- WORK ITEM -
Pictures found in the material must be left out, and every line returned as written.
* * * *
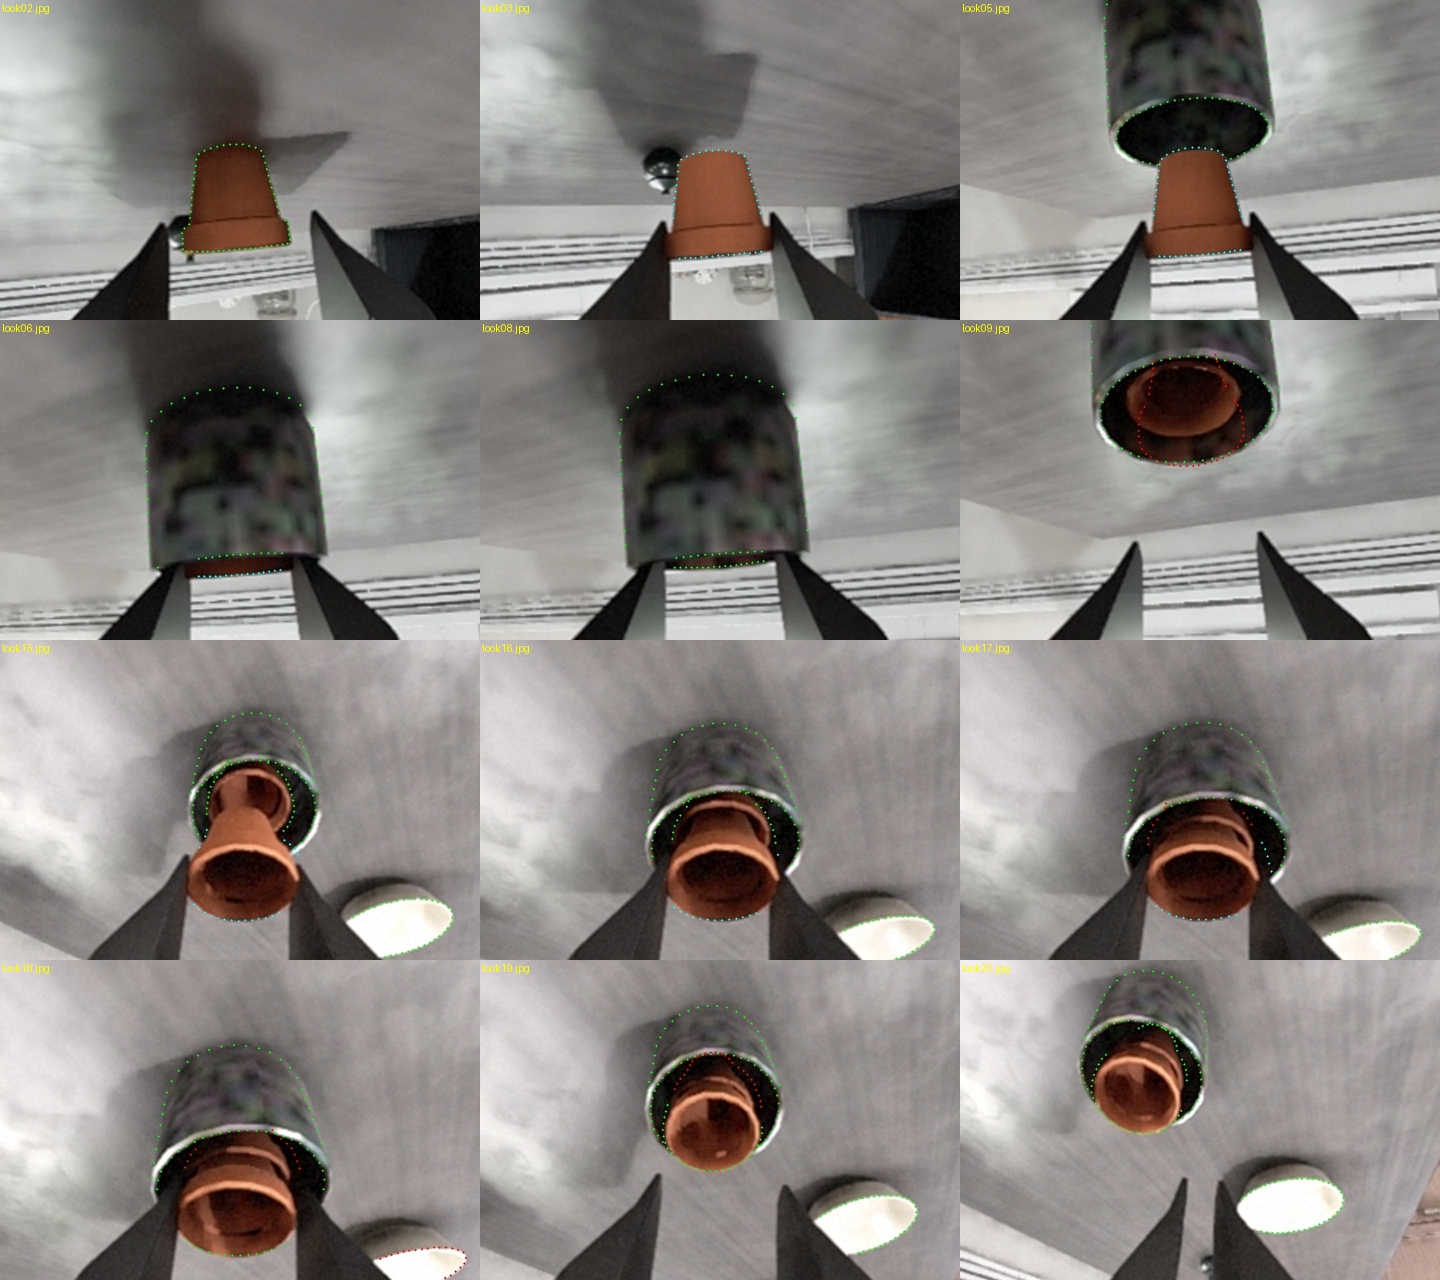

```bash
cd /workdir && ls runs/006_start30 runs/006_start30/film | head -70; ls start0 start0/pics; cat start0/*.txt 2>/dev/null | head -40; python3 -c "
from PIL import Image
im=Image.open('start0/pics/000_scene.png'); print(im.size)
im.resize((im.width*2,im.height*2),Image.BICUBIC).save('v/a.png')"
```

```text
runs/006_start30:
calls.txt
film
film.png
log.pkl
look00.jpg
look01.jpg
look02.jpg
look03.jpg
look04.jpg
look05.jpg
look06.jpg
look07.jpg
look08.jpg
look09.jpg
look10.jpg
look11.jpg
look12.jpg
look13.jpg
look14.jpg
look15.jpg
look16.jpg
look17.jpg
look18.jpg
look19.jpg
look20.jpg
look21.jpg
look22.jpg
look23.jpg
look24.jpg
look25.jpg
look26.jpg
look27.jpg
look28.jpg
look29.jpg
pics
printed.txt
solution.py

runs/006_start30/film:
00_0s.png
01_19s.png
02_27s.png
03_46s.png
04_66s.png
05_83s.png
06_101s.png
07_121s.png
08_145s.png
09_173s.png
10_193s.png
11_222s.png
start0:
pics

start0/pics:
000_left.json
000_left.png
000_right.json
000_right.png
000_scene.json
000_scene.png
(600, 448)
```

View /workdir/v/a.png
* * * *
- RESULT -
```bash
cd /workdir && ls runs/006_start30 runs/006_start30/film | head -70; ls start0 start0/pics; cat start0/*.txt 2>/dev/null | head -40; python3 -c "
from PIL import Image
im=Image.open('start0/pics/000_scene.png'); print(im.size)
im.resize((im.width*2,im.height*2),Image.BICUBIC).save('v/a.png')"
```

```text
runs/006_start30:
calls.txt
film
film.png
log.pkl
look00.jpg
look01.jpg
look02.jpg
look03.jpg
look04.jpg
look05.jpg
look06.jpg
look07.jpg
look08.jpg
look09.jpg
look10.jpg
look11.jpg
look12.jpg
look13.jpg
look14.jpg
look15.jpg
look16.jpg
look17.jpg
look18.jpg
look19.jpg
look20.jpg
look21.jpg
look22.jpg
look23.jpg
look24.jpg
look25.jpg
look26.jpg
look27.jpg
look28.jpg
look29.jpg
pics
printed.txt
solution.py

runs/006_start30/film:
00_0s.png
01_19s.png
02_27s.png
03_46s.png
04_66s.png
05_83s.png
06_101s.png
07_121s.png
08_145s.png
09_173s.png
10_193s.png
11_222s.png
start0:
pics

start0/pics:
000_left.json
000_left.png
000_right.json
000_right.png
000_scene.json
000_scene.png
(600, 448)
```

View /workdir/v/a.png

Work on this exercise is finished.